The problem of choosing a genetically engineered biological drug in a patient with severe bronchial asthma

Abstract

Severe bronchial asthma (SA) is asthma whose symptoms are not controlled by high doses of inhaled glucocorticosteroids, the main drug in the treatment of asthma. SA is associated with a high economic burden and remains a serious public health problem. Modern advances in understanding the molecular mechanisms underlying respiratory tract inflammation have led to the development of monoclonal antibody therapy. In recent years, the approach to the treatment of patients with SA has undergone significant changes: six biological drugs have shown their effectiveness in phase 3 studies, especially in reducing exacerbations, improving asthma control, quality of life, lung function and the abolition of systemic corticosteroids or at least reducing their daily dose, with some differences between them.
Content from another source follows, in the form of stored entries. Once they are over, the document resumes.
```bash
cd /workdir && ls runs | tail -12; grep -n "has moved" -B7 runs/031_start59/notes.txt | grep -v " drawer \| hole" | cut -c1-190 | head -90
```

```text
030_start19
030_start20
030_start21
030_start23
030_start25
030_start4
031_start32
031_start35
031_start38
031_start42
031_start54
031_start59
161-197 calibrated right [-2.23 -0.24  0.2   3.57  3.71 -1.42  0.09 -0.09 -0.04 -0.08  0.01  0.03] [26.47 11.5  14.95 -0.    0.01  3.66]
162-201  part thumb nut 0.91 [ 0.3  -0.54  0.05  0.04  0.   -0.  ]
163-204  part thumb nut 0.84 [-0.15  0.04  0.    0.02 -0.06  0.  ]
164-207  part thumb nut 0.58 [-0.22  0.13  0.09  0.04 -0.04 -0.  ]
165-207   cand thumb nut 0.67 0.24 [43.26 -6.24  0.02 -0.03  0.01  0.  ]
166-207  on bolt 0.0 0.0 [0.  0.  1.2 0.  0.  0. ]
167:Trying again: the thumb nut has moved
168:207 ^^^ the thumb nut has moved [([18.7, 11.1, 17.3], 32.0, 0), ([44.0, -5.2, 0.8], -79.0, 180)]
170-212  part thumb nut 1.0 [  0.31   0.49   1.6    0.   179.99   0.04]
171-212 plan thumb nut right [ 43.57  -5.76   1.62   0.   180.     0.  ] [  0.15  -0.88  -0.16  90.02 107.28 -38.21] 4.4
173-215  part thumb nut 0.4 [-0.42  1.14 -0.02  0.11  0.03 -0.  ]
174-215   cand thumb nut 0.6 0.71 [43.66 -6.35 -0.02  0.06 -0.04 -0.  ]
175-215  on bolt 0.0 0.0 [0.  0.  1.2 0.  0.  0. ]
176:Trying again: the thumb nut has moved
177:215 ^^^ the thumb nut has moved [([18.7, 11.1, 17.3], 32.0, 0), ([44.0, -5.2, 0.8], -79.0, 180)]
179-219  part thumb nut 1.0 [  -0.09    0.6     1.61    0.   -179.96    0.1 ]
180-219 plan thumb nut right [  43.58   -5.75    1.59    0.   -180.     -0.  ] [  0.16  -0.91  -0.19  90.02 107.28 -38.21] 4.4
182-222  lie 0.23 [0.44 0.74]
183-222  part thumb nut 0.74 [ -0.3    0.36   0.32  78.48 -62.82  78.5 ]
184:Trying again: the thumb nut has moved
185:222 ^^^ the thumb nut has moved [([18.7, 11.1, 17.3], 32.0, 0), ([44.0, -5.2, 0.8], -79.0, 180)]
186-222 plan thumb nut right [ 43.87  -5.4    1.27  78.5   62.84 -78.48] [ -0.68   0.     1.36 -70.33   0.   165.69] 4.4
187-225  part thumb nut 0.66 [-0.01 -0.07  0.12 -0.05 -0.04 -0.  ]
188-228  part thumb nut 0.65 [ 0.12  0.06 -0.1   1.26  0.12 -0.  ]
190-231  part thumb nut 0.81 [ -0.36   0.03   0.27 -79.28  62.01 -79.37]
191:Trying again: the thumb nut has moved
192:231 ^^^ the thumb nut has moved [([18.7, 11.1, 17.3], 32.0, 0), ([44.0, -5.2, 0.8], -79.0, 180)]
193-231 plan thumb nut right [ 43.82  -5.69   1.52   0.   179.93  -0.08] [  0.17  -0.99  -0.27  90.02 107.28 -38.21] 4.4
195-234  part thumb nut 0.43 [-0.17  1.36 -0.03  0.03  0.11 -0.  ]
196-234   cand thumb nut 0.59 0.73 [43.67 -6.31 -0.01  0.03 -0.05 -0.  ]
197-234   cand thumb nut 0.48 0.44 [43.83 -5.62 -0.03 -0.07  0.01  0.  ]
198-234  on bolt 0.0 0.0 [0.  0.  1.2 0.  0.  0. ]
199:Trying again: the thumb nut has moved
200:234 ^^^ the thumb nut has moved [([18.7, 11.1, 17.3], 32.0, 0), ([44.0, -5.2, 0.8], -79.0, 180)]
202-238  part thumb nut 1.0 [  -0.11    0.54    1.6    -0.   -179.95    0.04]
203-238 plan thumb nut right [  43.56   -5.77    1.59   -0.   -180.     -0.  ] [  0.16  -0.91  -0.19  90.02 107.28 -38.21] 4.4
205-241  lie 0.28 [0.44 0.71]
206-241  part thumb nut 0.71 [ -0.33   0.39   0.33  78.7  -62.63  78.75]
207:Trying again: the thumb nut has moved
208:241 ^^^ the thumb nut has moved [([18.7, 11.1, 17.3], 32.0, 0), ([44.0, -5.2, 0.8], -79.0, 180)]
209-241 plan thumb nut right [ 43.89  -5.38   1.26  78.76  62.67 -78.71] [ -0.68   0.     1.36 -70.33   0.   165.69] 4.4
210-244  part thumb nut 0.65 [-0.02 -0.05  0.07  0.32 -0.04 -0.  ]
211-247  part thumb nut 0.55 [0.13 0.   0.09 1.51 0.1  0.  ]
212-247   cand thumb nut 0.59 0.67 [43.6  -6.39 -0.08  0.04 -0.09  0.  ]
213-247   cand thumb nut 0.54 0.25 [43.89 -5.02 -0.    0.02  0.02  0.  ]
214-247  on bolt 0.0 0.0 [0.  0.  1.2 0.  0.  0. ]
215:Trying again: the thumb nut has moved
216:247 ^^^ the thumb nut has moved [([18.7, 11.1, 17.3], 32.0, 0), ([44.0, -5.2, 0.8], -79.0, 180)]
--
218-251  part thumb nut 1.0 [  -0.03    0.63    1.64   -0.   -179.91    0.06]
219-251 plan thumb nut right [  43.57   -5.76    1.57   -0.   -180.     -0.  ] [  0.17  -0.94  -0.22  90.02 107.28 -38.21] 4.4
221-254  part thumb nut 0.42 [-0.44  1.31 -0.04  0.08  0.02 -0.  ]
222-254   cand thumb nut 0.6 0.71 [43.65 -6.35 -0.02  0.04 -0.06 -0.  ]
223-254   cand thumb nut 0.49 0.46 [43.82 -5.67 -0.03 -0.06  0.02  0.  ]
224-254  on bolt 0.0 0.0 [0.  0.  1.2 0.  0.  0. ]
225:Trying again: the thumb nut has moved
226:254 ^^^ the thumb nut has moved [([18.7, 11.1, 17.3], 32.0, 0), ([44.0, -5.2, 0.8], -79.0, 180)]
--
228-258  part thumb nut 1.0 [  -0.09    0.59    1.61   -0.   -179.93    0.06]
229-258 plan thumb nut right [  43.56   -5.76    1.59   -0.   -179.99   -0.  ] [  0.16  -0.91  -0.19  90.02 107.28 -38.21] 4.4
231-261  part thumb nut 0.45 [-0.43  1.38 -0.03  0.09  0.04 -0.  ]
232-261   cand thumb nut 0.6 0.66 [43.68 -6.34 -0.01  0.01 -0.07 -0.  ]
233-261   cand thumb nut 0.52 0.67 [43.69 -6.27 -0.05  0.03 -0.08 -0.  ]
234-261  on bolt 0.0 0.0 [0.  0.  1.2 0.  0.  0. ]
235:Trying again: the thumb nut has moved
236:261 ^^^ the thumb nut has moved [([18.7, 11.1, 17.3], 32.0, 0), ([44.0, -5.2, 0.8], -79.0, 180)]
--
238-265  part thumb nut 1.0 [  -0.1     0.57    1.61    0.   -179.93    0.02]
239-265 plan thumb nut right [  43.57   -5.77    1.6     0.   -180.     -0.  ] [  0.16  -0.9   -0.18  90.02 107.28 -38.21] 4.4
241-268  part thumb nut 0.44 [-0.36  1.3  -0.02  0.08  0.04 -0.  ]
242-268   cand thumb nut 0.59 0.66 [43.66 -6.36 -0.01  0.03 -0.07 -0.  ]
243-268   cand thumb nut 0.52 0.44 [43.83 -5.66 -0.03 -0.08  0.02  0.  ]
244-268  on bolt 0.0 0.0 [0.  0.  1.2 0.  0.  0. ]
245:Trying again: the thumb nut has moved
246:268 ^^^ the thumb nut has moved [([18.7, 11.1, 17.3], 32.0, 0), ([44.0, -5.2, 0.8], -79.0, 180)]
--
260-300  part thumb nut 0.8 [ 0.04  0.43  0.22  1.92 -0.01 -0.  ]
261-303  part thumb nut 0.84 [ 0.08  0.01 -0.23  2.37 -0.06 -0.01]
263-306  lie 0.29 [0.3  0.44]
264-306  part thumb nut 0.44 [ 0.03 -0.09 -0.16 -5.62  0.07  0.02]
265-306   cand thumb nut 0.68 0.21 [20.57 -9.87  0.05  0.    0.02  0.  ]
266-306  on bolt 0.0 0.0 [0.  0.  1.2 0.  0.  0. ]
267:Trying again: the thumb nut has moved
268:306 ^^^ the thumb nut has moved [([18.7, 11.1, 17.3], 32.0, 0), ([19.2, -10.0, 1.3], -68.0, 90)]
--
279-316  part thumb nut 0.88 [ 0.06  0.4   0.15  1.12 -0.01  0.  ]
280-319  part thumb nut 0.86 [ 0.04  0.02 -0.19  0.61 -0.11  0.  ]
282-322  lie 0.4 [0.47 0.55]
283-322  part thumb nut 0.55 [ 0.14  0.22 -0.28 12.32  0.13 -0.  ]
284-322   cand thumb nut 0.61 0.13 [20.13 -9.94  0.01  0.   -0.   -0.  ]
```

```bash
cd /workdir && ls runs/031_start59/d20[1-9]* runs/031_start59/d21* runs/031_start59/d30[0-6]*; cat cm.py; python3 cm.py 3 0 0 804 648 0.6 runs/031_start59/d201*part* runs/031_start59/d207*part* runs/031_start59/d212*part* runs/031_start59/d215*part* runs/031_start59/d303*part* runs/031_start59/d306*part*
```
Choosing a targeted drug is always a difficult task, involving a thorough assessment of clinical, anamnestic and laboratory parameters. Biologics have different targets of exposure and, therefore, different therapeutic indications should be expected; however, some patients may be shown more than one drug, which makes it difficult to choose. The analysis of markers of eosinophilic inflammation makes it possible to determine the mechanisms of pathogenesis, predict the response to treatment, monitor its effectiveness or disease progression. Other factors that need to be analyzed are the frequency of symptoms, asthma triggers, baseline spirometry, oral corticosteroid intake status, frequency of exacerbations and concomitant diseases. The appointment of targeted therapy without a thorough assessment of clinical, functional and laboratory parameters, as well as the lack of control of these indicators during therapy can lead to insufficient effectiveness of treatment.